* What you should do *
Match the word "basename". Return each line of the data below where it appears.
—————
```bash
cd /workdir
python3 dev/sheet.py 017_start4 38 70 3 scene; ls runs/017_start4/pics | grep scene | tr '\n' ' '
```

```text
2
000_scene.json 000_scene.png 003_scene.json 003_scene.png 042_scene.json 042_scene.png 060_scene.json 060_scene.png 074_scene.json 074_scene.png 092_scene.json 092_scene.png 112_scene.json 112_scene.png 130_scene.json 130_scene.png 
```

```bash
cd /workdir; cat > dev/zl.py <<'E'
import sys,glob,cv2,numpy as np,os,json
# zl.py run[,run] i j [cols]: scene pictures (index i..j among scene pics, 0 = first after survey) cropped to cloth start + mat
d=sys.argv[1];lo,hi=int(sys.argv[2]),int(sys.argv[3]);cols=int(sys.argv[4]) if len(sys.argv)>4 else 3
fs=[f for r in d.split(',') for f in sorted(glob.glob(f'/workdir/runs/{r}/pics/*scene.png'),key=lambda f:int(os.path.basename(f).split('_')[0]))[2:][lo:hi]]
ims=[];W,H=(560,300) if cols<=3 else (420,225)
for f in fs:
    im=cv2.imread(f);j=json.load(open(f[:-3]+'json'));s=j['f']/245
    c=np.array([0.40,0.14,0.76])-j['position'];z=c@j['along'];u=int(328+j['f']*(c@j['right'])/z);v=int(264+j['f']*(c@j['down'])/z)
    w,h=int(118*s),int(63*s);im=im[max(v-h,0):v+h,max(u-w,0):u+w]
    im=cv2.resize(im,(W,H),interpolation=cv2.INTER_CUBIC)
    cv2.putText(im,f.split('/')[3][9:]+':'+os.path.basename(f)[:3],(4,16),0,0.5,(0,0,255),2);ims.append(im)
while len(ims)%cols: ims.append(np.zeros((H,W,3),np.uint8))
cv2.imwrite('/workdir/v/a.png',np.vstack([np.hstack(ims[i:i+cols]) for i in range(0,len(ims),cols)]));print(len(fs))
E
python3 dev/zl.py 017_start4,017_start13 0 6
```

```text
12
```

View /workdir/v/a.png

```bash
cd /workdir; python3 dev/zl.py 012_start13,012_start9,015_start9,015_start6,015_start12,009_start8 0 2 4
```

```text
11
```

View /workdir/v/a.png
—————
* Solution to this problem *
fs=[f for r in d.split(',') for f in sorted(glob.glob(f'/workdir/runs/{r}/pics/*scene.png'),key=lambda f:int(os.path.basename(f).split('_')[0]))[2:][lo:hi]]
    cv2.putText(im,f.split('/')[3][9:]+':'+os.path.basename(f)[:3],(4,16),0,0.5,(0,0,255),2);ims.append(im)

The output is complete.